Leaning on Simulation Software to leap forward

The use of simulation tools to investigate on innovations and new vehicle architectures is now established within R&D and simulation departments.

But pushing this to the next level and making it part of the global engineering process to support the frontloading of design decisions in every departments can make a real difference in terms of costs and time savings.

Today, the use of simulation models remains cluttered in very specific departments and accessible to simulation experts. This enable a better and faster understanding of systems behaviors, but the use remains very specific to small individual groups.

The complexity of developing electrified powertrains and vehicles require a strong collaboration with many engineering departments on many aspects, and simulation is one of them.

Innovation requires to overcome complexity – complexity from processes used to create these products, and complexity in the interactions between all the people involved in developing and delivering these products.

Simulation should be an intricate part of engineering and should serve only one purpose: facilitating information sharing and accelerating design decisions based on predictable results that can be accessible to a wide range of user profiles, from experts to analysts.

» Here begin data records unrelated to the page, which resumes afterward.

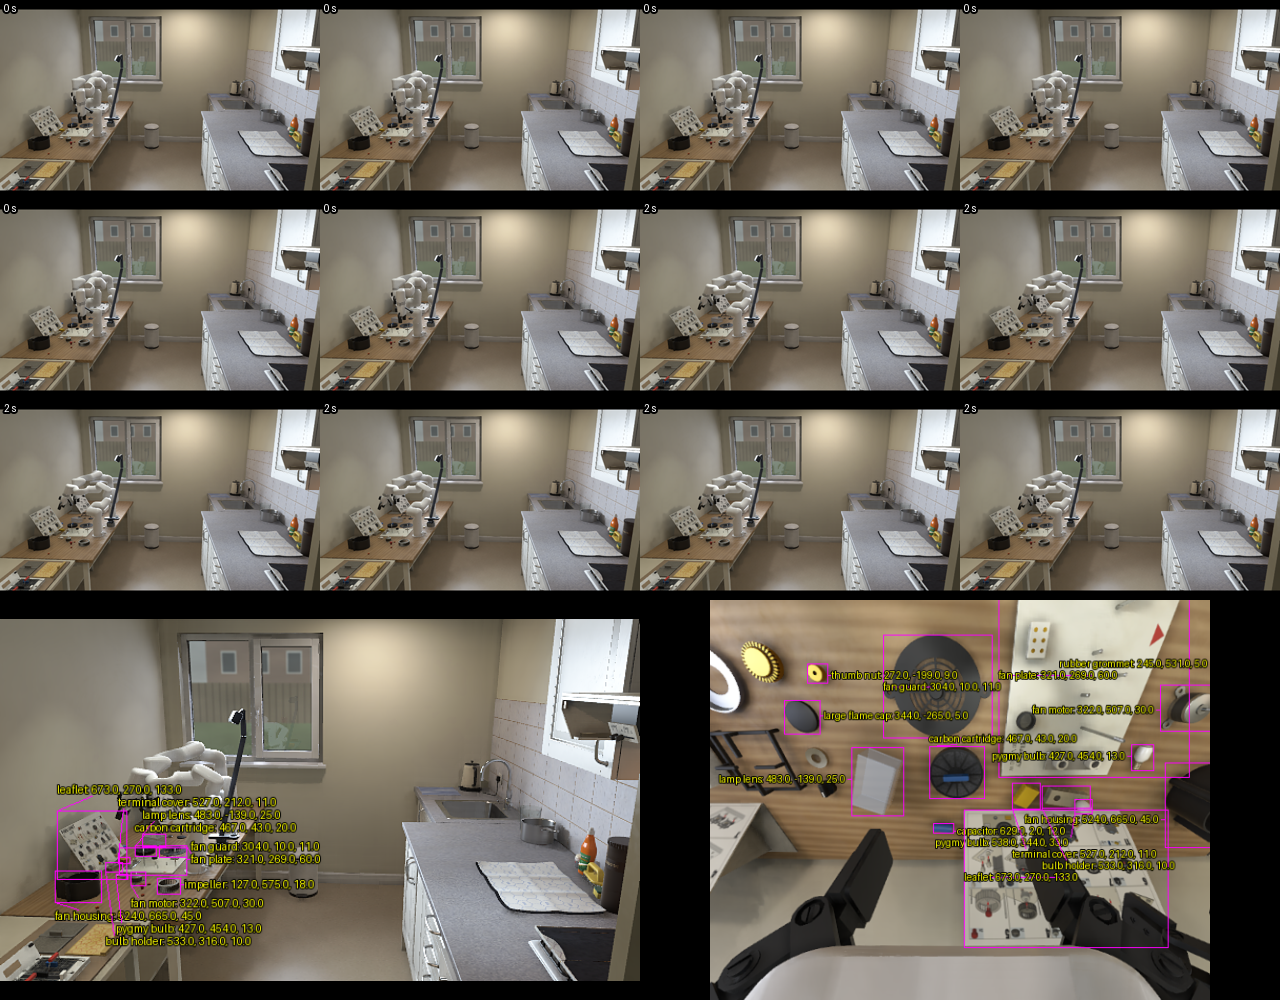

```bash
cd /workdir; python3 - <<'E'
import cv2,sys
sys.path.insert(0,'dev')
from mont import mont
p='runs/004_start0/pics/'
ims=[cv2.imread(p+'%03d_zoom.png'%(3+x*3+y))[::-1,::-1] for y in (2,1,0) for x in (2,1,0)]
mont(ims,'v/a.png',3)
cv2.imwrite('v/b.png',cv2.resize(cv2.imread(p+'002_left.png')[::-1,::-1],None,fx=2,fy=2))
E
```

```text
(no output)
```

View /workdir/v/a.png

The implementation of a global, scalable simulation “factory” at enterprise level that makes complex simulation capabilities available to non-experts, and that enables to share, capitalize and reuse models for system integration, is definitely a key solution to address the electrification engineering and business challenges.

At Dipolo, we think that empowering vehicle architects, vehicle project managers, analysts and subsystem specialists in addition to simulation experts is the next step toward increased process efficiency.